I want to show that the $ (t_- , t_+) $ of $$ y'=\cos y \sqrt{t^2+y^2}, y(0)=\pi$$ is $ (t_- , t_+) =\mathbb R$ Therefore I want to show, that f is Lipschitz.
$$ \bigg|\cos y_1 \sqrt{t^2+y_1^2} - \cos y_2 \sqrt{t^2+y_2^2}\bigg|\leq \bigg|\sqrt{t^2+y_1^2}+\sqrt{t^2+y_1^2} \leq\bigg| \frac{t^2+y_1^2-t^2-y_2^2}{\sqrt{t^2+y_1^2}-\sqrt{t^2+y_1^2}}\bigg| $$ This leads to nothing, because I have "-" at the denominator. Is there an easier way?
On
I would write $$\cos(y_1)\sqrt{t^2+y_1^2}-\cos(y_2)\sqrt{t^2+y_1^2}+\cos(y_2)\sqrt{t^2+y_2^2}-\cos(y_2)\sqrt{t^2+y_1^2}$$ The first summand is $$\sqrt{t^2+y_1^2}(\cos(y_1)-\cos(y_2))=\sqrt{t^2+y_1^2}(y_1-y_2)(-\sin(\xi))$$ by the mean value theorem. And $$\sqrt{t^2+y_1^2}-\sqrt{t^2+y_1^2}=(t^2+y_2^2-t^2-y_1^2)\cdot \frac {1}{2}(t^2+\eta^2)^{-1/2}2\eta$$
The function $$ f: \Bbb R \times (0, \infty) \to \Bbb R \, \\ f(t, y) = \cos y \sqrt{t^2+y^2} $$ is locally Lipschitz continuous with respect to $y$ because the partial derivative $$ \frac{\partial}{\partial y} f(t, y) = -\sin y \sqrt{t^2+y^2} + \cos y \frac{y}{\sqrt{t^2+y^2}} $$ exists and is continuous in $ \Bbb R \times (0, \infty)$. Therefore the initial value problem $$ y' = f(t, y) \, , \quad y(0) = \pi $$ has a unique solution in a neighbourhood of $t=0$, and that solution has a “maximal interval of existence” $(t_- , t_+)$. If $t_+ < \infty$ then $$ \tag{*} \lim_{t \nearrow t_+} |y(t)| = \infty $$ must hold, and similarly for the left boundary. (The solution “blows up” at the boundaries of the existence interval. See for example “1.5 Intervals of Existence” in Christopher P. Grant: Theory of Ordinary Differential Equations.)
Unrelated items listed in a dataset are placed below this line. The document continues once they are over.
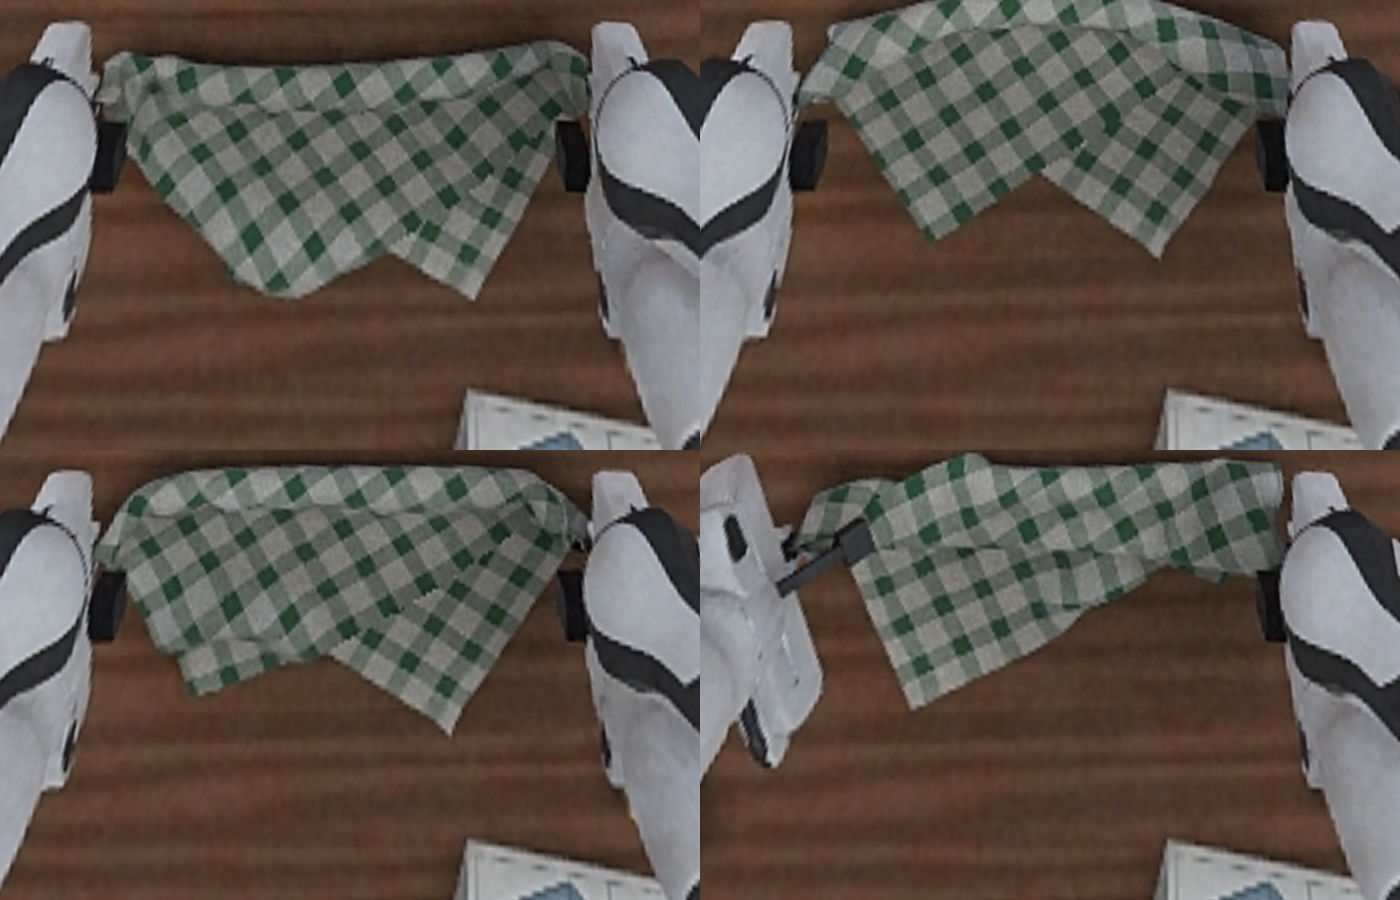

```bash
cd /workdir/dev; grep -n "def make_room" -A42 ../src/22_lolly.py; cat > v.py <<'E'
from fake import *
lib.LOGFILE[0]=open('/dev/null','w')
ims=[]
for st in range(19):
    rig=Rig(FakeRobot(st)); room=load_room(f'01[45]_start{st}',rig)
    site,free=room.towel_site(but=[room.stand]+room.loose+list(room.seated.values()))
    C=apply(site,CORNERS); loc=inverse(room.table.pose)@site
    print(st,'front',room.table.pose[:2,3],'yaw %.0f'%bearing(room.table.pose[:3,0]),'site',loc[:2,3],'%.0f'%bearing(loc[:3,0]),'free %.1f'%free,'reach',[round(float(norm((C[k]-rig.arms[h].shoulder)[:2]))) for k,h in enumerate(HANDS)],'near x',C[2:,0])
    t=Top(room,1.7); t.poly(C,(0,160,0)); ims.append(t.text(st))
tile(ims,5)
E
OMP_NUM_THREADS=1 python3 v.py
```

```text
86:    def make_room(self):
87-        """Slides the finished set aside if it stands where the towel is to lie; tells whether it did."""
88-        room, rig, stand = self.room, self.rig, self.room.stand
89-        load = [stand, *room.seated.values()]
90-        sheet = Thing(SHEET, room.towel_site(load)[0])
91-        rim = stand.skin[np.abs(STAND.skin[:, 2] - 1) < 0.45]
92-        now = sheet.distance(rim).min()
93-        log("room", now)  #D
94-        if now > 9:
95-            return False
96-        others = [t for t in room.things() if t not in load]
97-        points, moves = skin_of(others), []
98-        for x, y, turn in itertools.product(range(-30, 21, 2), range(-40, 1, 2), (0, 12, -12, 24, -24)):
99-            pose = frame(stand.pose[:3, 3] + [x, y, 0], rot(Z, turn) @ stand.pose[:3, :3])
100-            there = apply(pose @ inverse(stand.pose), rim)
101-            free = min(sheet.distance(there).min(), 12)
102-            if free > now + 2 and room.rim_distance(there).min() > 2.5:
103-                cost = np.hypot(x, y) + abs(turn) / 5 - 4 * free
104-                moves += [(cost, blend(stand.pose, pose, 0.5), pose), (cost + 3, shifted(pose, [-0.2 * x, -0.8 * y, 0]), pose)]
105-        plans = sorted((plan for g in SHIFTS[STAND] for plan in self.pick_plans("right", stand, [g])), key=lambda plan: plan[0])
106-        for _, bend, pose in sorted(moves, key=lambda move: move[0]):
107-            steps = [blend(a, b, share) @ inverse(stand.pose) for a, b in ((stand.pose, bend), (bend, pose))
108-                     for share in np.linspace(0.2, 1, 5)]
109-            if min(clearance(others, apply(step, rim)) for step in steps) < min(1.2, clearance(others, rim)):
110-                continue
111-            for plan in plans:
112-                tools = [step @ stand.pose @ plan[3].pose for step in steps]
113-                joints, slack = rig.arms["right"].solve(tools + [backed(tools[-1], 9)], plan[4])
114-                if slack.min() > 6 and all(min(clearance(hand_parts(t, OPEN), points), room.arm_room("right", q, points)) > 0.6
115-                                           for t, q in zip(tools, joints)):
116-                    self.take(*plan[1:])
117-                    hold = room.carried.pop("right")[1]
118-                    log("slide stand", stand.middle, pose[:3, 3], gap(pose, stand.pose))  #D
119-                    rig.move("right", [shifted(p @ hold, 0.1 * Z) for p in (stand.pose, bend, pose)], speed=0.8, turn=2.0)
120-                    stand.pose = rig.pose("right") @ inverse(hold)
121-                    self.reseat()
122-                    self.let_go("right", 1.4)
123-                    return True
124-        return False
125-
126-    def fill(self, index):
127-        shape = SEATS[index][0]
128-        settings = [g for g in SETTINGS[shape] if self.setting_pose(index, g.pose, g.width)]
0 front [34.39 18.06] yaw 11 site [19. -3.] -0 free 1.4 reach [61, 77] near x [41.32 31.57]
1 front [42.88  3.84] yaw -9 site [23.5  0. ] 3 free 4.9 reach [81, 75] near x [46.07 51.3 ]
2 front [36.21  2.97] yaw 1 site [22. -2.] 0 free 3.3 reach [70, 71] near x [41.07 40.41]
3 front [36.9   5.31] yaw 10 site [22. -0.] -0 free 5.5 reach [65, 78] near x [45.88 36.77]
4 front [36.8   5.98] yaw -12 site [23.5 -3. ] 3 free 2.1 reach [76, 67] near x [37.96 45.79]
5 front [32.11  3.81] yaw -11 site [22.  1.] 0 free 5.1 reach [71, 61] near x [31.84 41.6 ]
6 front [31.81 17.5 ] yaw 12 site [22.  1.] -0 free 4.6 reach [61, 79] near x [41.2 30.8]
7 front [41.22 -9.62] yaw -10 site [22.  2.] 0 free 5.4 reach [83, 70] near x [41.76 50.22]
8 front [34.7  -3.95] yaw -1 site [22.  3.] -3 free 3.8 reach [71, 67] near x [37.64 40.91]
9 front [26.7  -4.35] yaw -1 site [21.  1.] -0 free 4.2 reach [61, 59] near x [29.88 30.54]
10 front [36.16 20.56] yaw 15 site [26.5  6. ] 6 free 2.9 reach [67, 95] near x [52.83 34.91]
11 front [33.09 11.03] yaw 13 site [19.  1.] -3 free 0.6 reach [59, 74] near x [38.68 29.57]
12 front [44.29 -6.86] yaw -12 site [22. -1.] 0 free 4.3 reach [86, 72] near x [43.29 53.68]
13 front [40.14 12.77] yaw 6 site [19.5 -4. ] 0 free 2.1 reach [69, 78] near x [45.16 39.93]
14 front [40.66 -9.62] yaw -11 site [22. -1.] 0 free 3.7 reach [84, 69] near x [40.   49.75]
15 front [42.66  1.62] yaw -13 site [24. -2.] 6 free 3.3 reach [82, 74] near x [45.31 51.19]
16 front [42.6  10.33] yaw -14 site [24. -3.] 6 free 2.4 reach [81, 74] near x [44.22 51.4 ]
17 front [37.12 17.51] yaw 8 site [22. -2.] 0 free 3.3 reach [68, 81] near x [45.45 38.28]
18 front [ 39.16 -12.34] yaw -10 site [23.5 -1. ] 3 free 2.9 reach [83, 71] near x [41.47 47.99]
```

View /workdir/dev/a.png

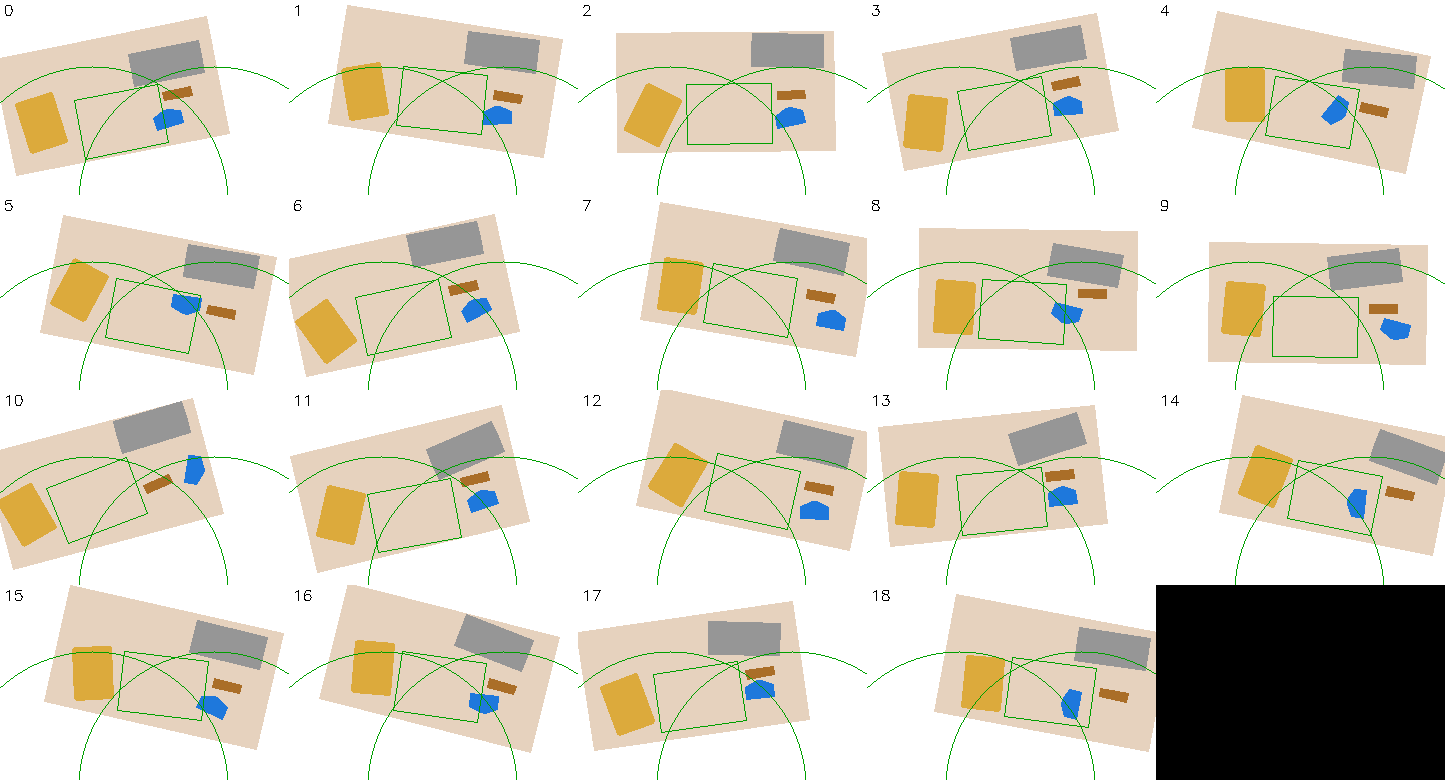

Now the initial value problems $$ y' = f(t, y) \, , \quad y(0) = \pi/2 \\ y' = f(t, y) \, , \quad y(0) = 3 \pi/2 $$ have the constant solutions $y_1(t) = \pi/2$ and $y_2(t) = 3\pi/2$, respectively. Because of the local uniqueness of solutions, $y, y_1, y_2$ cannot intersect, so that $$ \pi/2 < y(t) < 3 \pi/2 $$ for $t \in (t_- , t_+)$. In other words, $y$ is bounded and $(*)$ cannot hold.
Consequently, the maximal existence interval of $y$ is $(t_- , t_+) = (-\infty, \infty) = \Bbb R$.
Remark: $f(y, t)$ is not globally Lipschitz continuous with respect to $y$ since the partial derivative $\frac{\partial}{\partial y} f(t, y)$ is not globally bounded. Therefore Lipschitz continuity alone is not sufficient to show that the solution exists on $\Bbb R$.